What would we do without odd couples? Not just Neil Simon’s Oscar and Felix but all those mismatched friends, lovers, spouses, siblings, parents, partners, pets, cousins, exes, execs, scoundrels, thieves and other ill-suited collaborationists whose sum is more than the equal of their farce? With Ripcord, David Lindsay-Abaire adds a new odd couple to the long list of embraceable yous with the deeply satisfying and vastly entertaining story of Abby Binder and Marilyn Dunne, two elderly women thrown together by a comic cosmic force possessed of a wicked sense of humor.

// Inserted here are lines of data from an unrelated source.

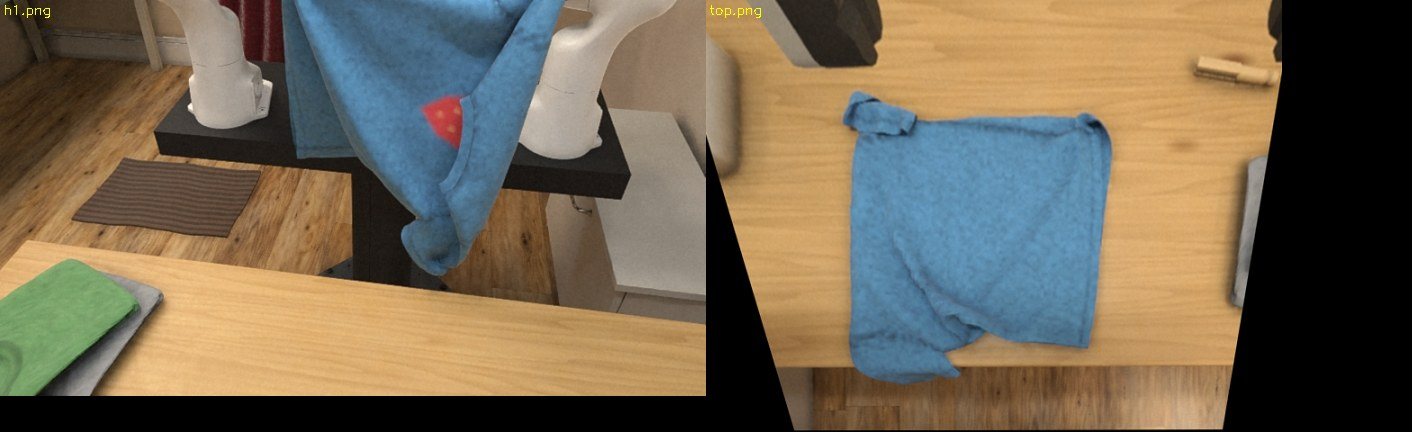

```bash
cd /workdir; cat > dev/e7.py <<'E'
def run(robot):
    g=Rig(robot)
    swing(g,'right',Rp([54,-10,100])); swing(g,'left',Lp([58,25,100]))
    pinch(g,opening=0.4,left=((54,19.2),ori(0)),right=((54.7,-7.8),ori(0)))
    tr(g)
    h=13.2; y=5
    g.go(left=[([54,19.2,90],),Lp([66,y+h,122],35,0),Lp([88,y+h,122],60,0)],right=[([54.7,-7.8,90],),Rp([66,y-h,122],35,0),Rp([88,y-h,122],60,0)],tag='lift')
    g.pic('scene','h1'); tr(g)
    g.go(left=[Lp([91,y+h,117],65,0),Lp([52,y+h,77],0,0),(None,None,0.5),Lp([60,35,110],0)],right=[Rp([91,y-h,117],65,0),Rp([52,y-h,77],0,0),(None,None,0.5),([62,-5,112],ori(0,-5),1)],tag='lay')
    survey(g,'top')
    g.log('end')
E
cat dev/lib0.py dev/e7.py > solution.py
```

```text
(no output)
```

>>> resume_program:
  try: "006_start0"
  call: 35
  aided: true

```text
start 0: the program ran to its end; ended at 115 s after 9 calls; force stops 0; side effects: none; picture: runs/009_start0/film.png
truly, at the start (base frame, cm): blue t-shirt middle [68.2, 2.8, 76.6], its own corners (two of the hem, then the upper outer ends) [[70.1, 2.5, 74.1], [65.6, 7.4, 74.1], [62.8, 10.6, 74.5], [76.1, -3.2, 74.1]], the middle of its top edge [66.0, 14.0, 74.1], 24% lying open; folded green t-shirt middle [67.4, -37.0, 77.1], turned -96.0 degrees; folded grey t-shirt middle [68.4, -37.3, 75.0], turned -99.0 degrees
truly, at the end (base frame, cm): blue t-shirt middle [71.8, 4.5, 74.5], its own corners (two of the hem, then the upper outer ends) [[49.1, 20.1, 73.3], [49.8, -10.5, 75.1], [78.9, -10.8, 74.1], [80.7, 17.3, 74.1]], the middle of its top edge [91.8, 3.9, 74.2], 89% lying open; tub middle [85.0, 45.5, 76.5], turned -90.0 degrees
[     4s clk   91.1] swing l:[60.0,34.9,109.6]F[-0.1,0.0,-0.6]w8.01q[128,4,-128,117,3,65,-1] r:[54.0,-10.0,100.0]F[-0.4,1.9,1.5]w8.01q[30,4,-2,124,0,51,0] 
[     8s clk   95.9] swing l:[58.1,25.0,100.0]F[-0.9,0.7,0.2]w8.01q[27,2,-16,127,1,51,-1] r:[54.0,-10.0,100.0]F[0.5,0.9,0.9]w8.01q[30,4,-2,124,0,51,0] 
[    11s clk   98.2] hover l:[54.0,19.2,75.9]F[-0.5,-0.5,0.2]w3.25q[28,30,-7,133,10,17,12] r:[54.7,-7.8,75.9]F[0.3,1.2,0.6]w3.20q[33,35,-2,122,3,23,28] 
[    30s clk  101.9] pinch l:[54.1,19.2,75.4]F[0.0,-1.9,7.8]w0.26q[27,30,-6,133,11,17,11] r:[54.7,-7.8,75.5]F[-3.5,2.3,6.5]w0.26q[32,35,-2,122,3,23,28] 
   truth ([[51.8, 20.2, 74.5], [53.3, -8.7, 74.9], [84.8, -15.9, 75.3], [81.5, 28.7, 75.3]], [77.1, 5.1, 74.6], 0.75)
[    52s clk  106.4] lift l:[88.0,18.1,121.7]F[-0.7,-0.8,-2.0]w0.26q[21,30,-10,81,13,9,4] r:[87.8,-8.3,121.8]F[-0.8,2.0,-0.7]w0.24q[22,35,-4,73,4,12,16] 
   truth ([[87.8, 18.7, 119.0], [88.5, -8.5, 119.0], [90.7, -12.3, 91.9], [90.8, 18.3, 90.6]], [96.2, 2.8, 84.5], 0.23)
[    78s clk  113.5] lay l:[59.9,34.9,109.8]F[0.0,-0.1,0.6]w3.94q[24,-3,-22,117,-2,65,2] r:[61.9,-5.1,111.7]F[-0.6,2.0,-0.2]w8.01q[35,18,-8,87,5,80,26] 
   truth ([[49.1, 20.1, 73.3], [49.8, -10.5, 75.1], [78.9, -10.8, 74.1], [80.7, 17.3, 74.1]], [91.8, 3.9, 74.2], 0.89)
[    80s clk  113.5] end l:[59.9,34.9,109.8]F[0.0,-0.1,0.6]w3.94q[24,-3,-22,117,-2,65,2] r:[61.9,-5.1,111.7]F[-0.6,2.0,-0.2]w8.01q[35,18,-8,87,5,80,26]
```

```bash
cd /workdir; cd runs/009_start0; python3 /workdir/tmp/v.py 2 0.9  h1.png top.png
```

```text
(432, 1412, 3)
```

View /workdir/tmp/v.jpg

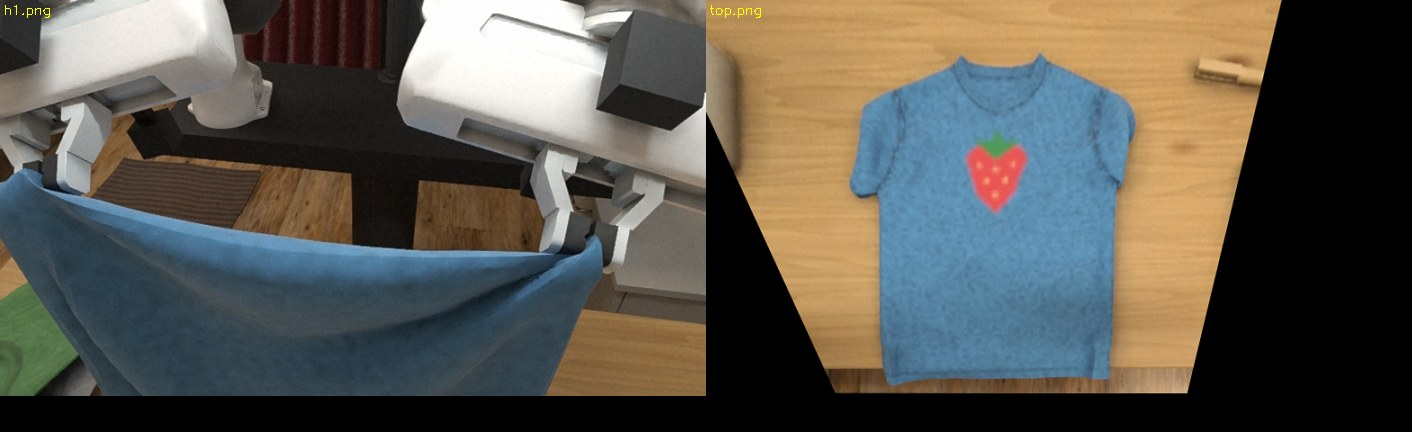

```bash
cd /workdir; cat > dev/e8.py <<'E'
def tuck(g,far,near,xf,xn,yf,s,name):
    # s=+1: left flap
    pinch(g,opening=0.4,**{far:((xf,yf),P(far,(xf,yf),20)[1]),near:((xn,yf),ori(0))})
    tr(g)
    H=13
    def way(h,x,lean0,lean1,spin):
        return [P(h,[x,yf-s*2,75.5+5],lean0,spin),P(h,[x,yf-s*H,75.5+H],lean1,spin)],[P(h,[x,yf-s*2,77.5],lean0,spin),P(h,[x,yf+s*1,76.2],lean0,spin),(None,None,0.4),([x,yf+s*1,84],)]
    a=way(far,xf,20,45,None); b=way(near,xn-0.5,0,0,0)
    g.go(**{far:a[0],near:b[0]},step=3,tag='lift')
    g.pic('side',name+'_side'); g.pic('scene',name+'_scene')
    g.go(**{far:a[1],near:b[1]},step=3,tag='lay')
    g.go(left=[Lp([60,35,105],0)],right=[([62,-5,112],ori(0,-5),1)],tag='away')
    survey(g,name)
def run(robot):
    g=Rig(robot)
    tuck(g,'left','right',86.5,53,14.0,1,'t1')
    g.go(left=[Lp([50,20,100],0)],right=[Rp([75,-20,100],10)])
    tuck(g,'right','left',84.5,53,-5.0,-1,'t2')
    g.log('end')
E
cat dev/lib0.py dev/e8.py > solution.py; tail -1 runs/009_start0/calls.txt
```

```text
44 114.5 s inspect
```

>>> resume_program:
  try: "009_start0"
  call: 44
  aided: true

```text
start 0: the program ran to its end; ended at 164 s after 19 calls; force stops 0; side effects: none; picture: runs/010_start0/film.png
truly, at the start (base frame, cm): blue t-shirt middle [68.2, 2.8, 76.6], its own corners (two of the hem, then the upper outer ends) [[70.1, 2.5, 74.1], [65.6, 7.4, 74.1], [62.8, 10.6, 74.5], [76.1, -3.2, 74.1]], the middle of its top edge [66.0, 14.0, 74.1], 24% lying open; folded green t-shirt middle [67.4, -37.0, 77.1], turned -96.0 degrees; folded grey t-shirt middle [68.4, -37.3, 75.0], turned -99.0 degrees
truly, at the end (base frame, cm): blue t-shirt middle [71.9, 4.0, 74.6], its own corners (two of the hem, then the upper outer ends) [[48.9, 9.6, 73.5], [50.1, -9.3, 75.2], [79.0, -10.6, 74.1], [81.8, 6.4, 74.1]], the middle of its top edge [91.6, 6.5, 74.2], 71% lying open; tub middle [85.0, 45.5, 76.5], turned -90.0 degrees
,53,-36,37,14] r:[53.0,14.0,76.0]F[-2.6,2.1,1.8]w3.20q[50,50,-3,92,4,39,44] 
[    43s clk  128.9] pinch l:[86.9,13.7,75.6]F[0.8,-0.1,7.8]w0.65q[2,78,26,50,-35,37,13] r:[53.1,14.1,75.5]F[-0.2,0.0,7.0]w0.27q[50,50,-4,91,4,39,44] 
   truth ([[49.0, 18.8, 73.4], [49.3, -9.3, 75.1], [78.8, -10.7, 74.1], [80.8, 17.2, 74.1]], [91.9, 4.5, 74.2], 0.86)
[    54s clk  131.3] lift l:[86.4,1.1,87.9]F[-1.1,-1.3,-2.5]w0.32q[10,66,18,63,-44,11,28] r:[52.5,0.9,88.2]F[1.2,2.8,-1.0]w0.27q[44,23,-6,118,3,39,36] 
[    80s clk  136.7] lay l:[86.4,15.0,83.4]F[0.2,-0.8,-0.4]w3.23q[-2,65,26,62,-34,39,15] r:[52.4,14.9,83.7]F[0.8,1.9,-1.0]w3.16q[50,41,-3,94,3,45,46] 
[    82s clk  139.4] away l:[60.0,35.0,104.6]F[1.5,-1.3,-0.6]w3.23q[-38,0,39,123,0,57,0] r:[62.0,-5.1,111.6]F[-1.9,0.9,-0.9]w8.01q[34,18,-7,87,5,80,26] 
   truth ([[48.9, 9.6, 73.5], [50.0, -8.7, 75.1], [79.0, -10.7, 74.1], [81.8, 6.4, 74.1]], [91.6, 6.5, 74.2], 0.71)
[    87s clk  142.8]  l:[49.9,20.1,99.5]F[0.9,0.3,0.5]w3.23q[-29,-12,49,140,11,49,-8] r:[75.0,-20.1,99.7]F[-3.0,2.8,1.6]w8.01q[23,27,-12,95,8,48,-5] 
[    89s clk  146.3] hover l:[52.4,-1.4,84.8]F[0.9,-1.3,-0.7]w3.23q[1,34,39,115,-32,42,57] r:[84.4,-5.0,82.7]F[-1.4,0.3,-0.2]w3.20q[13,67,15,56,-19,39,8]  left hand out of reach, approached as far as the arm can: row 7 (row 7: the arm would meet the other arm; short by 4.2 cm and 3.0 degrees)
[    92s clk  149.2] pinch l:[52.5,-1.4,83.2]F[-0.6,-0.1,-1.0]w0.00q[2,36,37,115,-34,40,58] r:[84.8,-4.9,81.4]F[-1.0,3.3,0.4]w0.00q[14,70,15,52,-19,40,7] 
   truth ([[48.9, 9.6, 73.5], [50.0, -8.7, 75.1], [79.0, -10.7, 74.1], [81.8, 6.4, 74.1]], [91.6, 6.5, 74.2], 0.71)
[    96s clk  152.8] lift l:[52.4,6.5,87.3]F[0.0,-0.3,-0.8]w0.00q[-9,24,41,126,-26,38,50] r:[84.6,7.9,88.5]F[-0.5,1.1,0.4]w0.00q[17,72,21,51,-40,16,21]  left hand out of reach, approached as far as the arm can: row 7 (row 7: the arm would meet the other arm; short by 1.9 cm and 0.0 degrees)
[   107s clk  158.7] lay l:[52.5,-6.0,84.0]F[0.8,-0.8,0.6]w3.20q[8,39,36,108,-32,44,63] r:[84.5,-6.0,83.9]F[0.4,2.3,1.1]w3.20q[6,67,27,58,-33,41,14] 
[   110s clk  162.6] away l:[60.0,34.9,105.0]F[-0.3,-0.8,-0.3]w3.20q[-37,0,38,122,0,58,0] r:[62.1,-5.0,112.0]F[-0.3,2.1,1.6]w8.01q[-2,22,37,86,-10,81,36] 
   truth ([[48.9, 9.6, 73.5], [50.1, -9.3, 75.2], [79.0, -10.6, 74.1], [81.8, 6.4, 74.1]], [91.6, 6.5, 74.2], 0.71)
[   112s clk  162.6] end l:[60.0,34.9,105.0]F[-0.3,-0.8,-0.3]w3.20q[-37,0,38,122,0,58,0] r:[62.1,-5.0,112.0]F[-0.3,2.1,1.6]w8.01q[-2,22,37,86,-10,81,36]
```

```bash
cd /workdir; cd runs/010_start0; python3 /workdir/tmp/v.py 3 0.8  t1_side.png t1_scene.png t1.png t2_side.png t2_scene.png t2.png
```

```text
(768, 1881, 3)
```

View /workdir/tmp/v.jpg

Holland Taylor (Two-And-A-Half Men) plays Abby, the Maggie Smith role of the cranky misanthrope who just wants everyone to not bother her. The play, which had its world premiere Tuesday at the Manhattan Theatre Club, is set at “the Bristol Place Assisted Living Facility,” where Abby enjoys a sunny double room on a high floor that she has managed to secure for herself because every potential roommate has quickly realized any attempt to stay will have an adverse effect on health and temperament.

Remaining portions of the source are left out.